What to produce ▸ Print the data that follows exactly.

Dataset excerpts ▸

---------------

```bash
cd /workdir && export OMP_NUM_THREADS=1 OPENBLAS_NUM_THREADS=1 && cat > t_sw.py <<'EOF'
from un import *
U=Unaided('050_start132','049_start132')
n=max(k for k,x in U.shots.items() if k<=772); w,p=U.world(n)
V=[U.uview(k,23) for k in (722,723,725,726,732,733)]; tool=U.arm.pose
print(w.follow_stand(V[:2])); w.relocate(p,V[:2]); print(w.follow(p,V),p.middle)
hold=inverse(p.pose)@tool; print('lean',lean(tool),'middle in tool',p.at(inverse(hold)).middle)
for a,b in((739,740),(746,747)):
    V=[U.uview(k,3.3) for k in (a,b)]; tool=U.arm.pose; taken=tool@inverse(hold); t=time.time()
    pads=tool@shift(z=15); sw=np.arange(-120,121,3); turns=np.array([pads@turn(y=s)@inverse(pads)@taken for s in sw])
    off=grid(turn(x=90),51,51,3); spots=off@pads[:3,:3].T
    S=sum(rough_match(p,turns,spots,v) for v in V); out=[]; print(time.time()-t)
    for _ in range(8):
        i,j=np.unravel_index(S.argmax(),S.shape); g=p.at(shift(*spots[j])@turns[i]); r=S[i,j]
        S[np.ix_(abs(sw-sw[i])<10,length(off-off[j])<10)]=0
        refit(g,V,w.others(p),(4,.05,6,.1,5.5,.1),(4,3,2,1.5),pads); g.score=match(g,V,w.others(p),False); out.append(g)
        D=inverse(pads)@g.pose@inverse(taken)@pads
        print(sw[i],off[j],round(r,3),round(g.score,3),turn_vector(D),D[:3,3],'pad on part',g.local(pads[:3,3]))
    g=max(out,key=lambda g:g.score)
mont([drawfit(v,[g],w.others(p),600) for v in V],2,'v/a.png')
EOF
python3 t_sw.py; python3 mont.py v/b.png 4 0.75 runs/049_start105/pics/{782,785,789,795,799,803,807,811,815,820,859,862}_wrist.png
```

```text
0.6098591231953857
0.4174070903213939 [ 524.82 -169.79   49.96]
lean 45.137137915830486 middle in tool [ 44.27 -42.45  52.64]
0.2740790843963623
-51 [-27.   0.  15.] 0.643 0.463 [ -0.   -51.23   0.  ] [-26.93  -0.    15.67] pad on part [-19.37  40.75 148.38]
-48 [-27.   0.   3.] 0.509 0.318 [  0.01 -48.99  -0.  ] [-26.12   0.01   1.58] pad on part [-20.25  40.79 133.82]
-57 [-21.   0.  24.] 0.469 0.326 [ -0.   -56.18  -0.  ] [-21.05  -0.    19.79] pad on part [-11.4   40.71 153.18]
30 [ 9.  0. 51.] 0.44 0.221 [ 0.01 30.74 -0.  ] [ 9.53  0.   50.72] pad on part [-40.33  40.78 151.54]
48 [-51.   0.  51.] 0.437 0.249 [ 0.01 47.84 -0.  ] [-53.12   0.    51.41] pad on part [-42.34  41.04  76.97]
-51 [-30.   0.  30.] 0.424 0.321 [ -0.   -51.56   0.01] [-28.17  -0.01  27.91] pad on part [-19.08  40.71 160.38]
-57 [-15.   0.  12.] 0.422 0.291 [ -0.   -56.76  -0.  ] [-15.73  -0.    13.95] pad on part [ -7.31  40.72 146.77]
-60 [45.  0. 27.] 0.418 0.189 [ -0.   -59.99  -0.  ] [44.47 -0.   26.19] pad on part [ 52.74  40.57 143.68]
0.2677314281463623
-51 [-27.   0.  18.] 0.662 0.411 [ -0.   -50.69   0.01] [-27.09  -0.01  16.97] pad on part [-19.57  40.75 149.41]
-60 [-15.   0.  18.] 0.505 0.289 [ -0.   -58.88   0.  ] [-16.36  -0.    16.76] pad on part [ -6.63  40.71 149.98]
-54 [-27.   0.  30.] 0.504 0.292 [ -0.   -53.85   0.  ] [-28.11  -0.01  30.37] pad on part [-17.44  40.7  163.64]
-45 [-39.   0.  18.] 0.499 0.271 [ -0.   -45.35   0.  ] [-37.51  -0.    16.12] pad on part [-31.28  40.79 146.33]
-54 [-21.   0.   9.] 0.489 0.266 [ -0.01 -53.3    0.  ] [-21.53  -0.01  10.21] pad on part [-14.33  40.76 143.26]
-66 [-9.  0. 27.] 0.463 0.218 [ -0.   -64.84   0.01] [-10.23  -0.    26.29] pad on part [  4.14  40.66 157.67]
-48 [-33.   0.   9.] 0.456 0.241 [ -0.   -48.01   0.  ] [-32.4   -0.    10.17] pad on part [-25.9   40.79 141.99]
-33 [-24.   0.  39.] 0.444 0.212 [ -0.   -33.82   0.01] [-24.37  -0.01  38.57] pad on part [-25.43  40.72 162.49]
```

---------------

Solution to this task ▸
```bash
cd /workdir && export OMP_NUM_THREADS=1 OPENBLAS_NUM_THREADS=1 && cat > t_sw.py <<'EOF'
from un import *
U=Unaided('050_start132','049_start132')
n=max(k for k,x in U.shots.items() if k<=772); w,p=U.world(n)
V=[U.uview(k,23) for k in (722,723,725,726,732,733)]; tool=U.arm.pose
print(w.follow_stand(V[:2])); w.relocate(p,V[:2]); print(w.follow(p,V),p.middle)
hold=inverse(p.pose)@tool; print('lean',lean(tool),'middle in tool',p.at(inverse(hold)).middle)
for a,b in((739,740),(746,747)):
    V=[U.uview(k,3.3) for k in (a,b)]; tool=U.arm.pose; taken=tool@inverse(hold); t=time.time()
    pads=tool@shift(z=15); sw=np.arange(-120,121,3); turns=np.array([pads@turn(y=s)@inverse(pads)@taken for s in sw])
    off=grid(turn(x=90),51,51,3); spots=off@pads[:3,:3].T
    S=sum(rough_match(p,turns,spots,v) for v in V); out=[]; print(time.time()-t)
    for _ in range(8):
        i,j=np.unravel_index(S.argmax(),S.shape); g=p.at(shift(*spots[j])@turns[i]); r=S[i,j]
        S[np.ix_(abs(sw-sw[i])<10,length(off-off[j])<10)]=0
        refit(g,V,w.others(p),(4,.05,6,.1,5.5,.1),(4,3,2,1.5),pads); g.score=match(g,V,w.others(p),False); out.append(g)
        D=inverse(pads)@g.pose@inverse(taken)@pads
        print(sw[i],off[j],round(r,3),round(g.score,3),turn_vector(D),D[:3,3],'pad on part',g.local(pads[:3,3]))
    g=max(out,key=lambda g:g.score)
mont([drawfit(v,[g],w.others(p),600) for v in V],2,'v/a.png')
EOF
python3 t_sw.py; python3 mont.py v/b.png 4 0.75 runs/049_start105/pics/{782,785,789,795,799,803,807,811,815,820,859,862}_wrist.png
```

```text
0.6098591231953857
0.4174070903213939 [ 524.82 -169.79   49.96]
lean 45.137137915830486 middle in tool [ 44.27 -42.45  52.64]
0.2740790843963623
-51 [-27.   0.  15.] 0.643 0.463 [ -0.   -51.23   0.  ] [-26.93  -0.    15.67] pad on part [-19.37  40.75 148.38]
-48 [-27.   0.   3.] 0.509 0.318 [  0.01 -48.99  -0.  ] [-26.12   0.01   1.58] pad on part [-20.25  40.79 133.82]
-57 [-21.   0.  24.] 0.469 0.326 [ -0.   -56.18  -0.  ] [-21.05  -0.    19.79] pad on part [-11.4   40.71 153.18]
30 [ 9.  0. 51.] 0.44 0.221 [ 0.01 30.74 -0.  ] [ 9.53  0.   50.72] pad on part [-40.33  40.78 151.54]
48 [-51.   0.  51.] 0.437 0.249 [ 0.01 47.84 -0.  ] [-53.12   0.    51.41] pad on part [-42.34  41.04  76.97]
-51 [-30.   0.  30.] 0.424 0.321 [ -0.   -51.56   0.01] [-28.17  -0.01  27.91] pad on part [-19.08  40.71 160.38]
-57 [-15.   0.  12.] 0.422 0.291 [ -0.   -56.76  -0.  ] [-15.73  -0.    13.95] pad on part [ -7.31  40.72 146.77]
-60 [45.  0. 27.] 0.418 0.189 [ -0.   -59.99  -0.  ] [44.47 -0.   26.19] pad on part [ 52.74  40.57 143.68]
0.2677314281463623
-51 [-27.   0.  18.] 0.662 0.411 [ -0.   -50.69   0.01] [-27.09  -0.01  16.97] pad on part [-19.57  40.75 149.41]
-60 [-15.   0.  18.] 0.505 0.289 [ -0.   -58.88   0.  ] [-16.36  -0.    16.76] pad on part [ -6.63  40.71 149.98]
-54 [-27.   0.  30.] 0.504 0.292 [ -0.   -53.85   0.  ] [-28.11  -0.01  30.37] pad on part [-17.44  40.7  163.64]
-45 [-39.   0.  18.] 0.499 0.271 [ -0.   -45.35   0.  ] [-37.51  -0.    16.12] pad on part [-31.28  40.79 146.33]
-54 [-21.   0.   9.] 0.489 0.266 [ -0.01 -53.3    0.  ] [-21.53  -0.01  10.21] pad on part [-14.33  40.76 143.26]
-66 [-9.  0. 27.] 0.463 0.218 [ -0.   -64.84   0.01] [-10.23  -0.    26.29] pad on part [  4.14  40.66 157.67]
-48 [-33.   0.   9.] 0.456 0.241 [ -0.   -48.01   0.  ] [-32.4   -0.    10.17] pad on part [-25.9   40.79 141.99]
-33 [-24.   0.  39.] 0.444 0.212 [ -0.   -33.82   0.01] [-24.37  -0.01  38.57] pad on part [-25.43  40.72 162.49]
```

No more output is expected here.